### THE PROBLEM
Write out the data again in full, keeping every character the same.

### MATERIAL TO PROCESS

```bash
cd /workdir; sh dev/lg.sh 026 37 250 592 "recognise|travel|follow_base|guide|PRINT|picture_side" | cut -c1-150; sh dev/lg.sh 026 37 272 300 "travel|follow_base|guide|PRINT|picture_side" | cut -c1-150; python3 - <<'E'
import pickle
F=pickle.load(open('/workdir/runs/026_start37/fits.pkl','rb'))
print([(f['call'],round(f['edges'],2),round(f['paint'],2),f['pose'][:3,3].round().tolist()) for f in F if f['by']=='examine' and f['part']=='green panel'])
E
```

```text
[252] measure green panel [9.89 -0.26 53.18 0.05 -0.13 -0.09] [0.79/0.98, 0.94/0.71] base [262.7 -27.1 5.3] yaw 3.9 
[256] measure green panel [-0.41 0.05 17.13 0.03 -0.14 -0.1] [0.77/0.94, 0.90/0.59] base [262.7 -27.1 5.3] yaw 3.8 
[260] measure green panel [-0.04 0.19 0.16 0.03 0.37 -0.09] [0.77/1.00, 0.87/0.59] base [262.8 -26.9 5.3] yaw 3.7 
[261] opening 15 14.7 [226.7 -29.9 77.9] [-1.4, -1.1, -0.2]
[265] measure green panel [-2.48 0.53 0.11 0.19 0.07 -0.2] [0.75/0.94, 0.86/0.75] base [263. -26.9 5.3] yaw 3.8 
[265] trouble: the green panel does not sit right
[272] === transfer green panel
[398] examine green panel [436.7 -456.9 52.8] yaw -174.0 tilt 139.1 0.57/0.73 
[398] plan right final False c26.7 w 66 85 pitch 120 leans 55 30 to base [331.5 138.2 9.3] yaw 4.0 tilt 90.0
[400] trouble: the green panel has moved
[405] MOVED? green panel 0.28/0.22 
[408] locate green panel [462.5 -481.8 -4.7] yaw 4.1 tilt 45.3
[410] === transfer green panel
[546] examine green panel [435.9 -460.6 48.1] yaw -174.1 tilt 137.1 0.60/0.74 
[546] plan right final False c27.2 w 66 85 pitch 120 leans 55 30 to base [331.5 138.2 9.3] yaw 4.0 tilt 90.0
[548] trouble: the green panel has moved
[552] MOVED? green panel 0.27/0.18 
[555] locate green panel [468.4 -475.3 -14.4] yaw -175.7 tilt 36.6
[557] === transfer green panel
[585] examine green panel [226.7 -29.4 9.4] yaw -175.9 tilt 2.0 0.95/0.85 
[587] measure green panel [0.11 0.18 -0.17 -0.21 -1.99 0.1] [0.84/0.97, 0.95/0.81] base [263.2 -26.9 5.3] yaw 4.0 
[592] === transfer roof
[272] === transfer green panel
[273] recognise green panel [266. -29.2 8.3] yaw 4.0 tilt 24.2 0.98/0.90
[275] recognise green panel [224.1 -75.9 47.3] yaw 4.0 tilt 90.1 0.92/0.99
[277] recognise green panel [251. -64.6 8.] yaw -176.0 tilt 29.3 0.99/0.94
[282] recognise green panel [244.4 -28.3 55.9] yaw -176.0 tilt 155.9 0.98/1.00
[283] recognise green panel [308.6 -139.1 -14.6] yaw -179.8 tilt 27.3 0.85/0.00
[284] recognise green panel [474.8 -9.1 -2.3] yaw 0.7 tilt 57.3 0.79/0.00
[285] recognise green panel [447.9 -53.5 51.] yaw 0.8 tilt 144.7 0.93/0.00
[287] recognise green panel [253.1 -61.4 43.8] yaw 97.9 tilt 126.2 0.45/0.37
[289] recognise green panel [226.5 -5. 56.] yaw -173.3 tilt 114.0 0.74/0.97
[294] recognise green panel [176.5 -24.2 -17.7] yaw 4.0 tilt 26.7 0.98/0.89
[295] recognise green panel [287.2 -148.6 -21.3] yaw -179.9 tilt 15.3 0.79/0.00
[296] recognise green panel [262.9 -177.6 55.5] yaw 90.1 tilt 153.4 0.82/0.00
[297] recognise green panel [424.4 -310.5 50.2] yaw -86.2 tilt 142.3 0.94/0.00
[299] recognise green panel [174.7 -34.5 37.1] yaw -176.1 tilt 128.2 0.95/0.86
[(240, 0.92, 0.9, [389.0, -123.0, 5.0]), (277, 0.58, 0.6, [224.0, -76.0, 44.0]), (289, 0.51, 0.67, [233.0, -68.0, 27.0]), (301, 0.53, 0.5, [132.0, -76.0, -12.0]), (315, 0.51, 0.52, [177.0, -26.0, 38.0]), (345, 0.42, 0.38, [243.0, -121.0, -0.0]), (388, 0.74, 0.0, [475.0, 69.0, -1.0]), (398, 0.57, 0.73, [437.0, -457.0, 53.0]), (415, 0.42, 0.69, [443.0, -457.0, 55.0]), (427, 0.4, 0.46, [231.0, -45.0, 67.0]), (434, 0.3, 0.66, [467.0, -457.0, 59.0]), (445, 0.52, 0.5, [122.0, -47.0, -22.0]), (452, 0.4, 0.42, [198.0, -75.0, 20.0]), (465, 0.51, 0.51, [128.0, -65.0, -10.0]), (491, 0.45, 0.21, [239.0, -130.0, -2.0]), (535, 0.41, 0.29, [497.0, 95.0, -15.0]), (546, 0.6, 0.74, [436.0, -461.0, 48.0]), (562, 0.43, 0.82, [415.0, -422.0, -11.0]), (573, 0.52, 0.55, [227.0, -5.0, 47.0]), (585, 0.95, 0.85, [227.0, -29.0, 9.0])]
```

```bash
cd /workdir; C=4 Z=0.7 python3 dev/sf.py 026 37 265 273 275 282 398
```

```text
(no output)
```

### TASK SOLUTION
```bash
cd /workdir; sh dev/lg.sh 026 37 250 592 "recognise|travel|follow_base|guide|PRINT|picture_side" | cut -c1-150; sh dev/lg.sh 026 37 272 300 "travel|follow_base|guide|PRINT|picture_side" | cut -c1-150; python3 - <<'E'
import pickle
F=pickle.load(open('/workdir/runs/026_start37/fits.pkl','rb'))
print([(f['call'],round(f['edges'],2),round(f['paint'],2),f['pose'][:3,3].round().tolist()) for f in F if f['by']=='examine' and f['part']=='green panel'])
E
```

```text
[252] measure green panel [9.89 -0.26 53.18 0.05 -0.13 -0.09] [0.79/0.98, 0.94/0.71] base [262.7 -27.1 5.3] yaw 3.9 
[256] measure green panel [-0.41 0.05 17.13 0.03 -0.14 -0.1] [0.77/0.94, 0.90/0.59] base [262.7 -27.1 5.3] yaw 3.8 
[260] measure green panel [-0.04 0.19 0.16 0.03 0.37 -0.09] [0.77/1.00, 0.87/0.59] base [262.8 -26.9 5.3] yaw 3.7 
[261] opening 15 14.7 [226.7 -29.9 77.9] [-1.4, -1.1, -0.2]
[265] measure green panel [-2.48 0.53 0.11 0.19 0.07 -0.2] [0.75/0.94, 0.86/0.75] base [263. -26.9 5.3] yaw 3.8 
[265] trouble: the green panel does not sit right
[272] === transfer green panel
[398] examine green panel [436.7 -456.9 52.8] yaw -174.0 tilt 139.1 0.57/0.73 
[398] plan right final False c26.7 w 66 85 pitch 120 leans 55 30 to base [331.5 138.2 9.3] yaw 4.0 tilt 90.0
[400] trouble: the green panel has moved
[405] MOVED? green panel 0.28/0.22 
[408] locate green panel [462.5 -481.8 -4.7] yaw 4.1 tilt 45.3
[410] === transfer green panel
[546] examine green panel [435.9 -460.6 48.1] yaw -174.1 tilt 137.1 0.60/0.74 
[546] plan right final False c27.2 w 66 85 pitch 120 leans 55 30 to base [331.5 138.2 9.3] yaw 4.0 tilt 90.0
[548] trouble: the green panel has moved
[552] MOVED? green panel 0.27/0.18 
[555] locate green panel [468.4 -475.3 -14.4] yaw -175.7 tilt 36.6
[557] === transfer green panel
[585] examine green panel [226.7 -29.4 9.4] yaw -175.9 tilt 2.0 0.95/0.85 
[587] measure green panel [0.11 0.18 -0.17 -0.21 -1.99 0.1] [0.84/0.97, 0.95/0.81] base [263.2 -26.9 5.3] yaw 4.0 
[592] === transfer roof
[272] === transfer green panel
[273] recognise green panel [266. -29.2 8.3] yaw 4.0 tilt 24.2 0.98/0.90
[275] recognise green panel [224.1 -75.9 47.3] yaw 4.0 tilt 90.1 0.92/0.99
[277] recognise green panel [251. -64.6 8.] yaw -176.0 tilt 29.3 0.99/0.94
[282] recognise green panel [244.4 -28.3 55.9] yaw -176.0 tilt 155.9 0.98/1.00
[283] recognise green panel [308.6 -139.1 -14.6] yaw -179.8 tilt 27.3 0.85/0.00
[284] recognise green panel [474.8 -9.1 -2.3] yaw 0.7 tilt 57.3 0.79/0.00
[285] recognise green panel [447.9 -53.5 51.] yaw 0.8 tilt 144.7 0.93/0.00
[287] recognise green panel [253.1 -61.4 43.8] yaw 97.9 tilt 126.2 0.45/0.37
[289] recognise green panel [226.5 -5. 56.] yaw -173.3 tilt 114.0 0.74/0.97
[294] recognise green panel [176.5 -24.2 -17.7] yaw 4.0 tilt 26.7 0.98/0.89
[295] recognise green panel [287.2 -148.6 -21.3] yaw -179.9 tilt 15.3 0.79/0.00
[296] recognise green panel [262.9 -177.6 55.5] yaw 90.1 tilt 153.4 0.82/0.00
[297] recognise green panel [424.4 -310.5 50.2] yaw -86.2 tilt 142.3 0.94/0.00
[299] recognise green panel [174.7 -34.5 37.1] yaw -176.1 tilt 128.2 0.95/0.86
[(240, 0.92, 0.9, [389.0, -123.0, 5.0]), (277, 0.58, 0.6, [224.0, -76.0, 44.0]), (289, 0.51, 0.67, [233.0, -68.0, 27.0]), (301, 0.53, 0.5, [132.0, -76.0, -12.0]), (315, 0.51, 0.52, [177.0, -26.0, 38.0]), (345, 0.42, 0.38, [243.0, -121.0, -0.0]), (388, 0.74, 0.0, [475.0, 69.0, -1.0]), (398, 0.57, 0.73, [437.0, -457.0, 53.0]), (415, 0.42, 0.69, [443.0, -457.0, 55.0]), (427, 0.4, 0.46, [231.0, -45.0, 67.0]), (434, 0.3, 0.66, [467.0, -457.0, 59.0]), (445, 0.52, 0.5, [122.0, -47.0, -22.0]), (452, 0.4, 0.42, [198.0, -75.0, 20.0]), (465, 0.51, 0.51, [128.0, -65.0, -10.0]), (491, 0.45, 0.21, [239.0, -130.0, -2.0]), (535, 0.41, 0.29, [497.0, 95.0, -15.0]), (546, 0.6, 0.74, [436.0, -461.0, 48.0]), (562, 0.43, 0.82, [415.0, -422.0, -11.0]), (573, 0.52, 0.55, [227.0, -5.0, 47.0]), (585, 0.95, 0.85, [227.0, -29.0, 9.0])]
```

```bash
cd /workdir; C=4 Z=0.7 python3 dev/sf.py 026 37 265 273 275 282 398
```

```text
(no output)
```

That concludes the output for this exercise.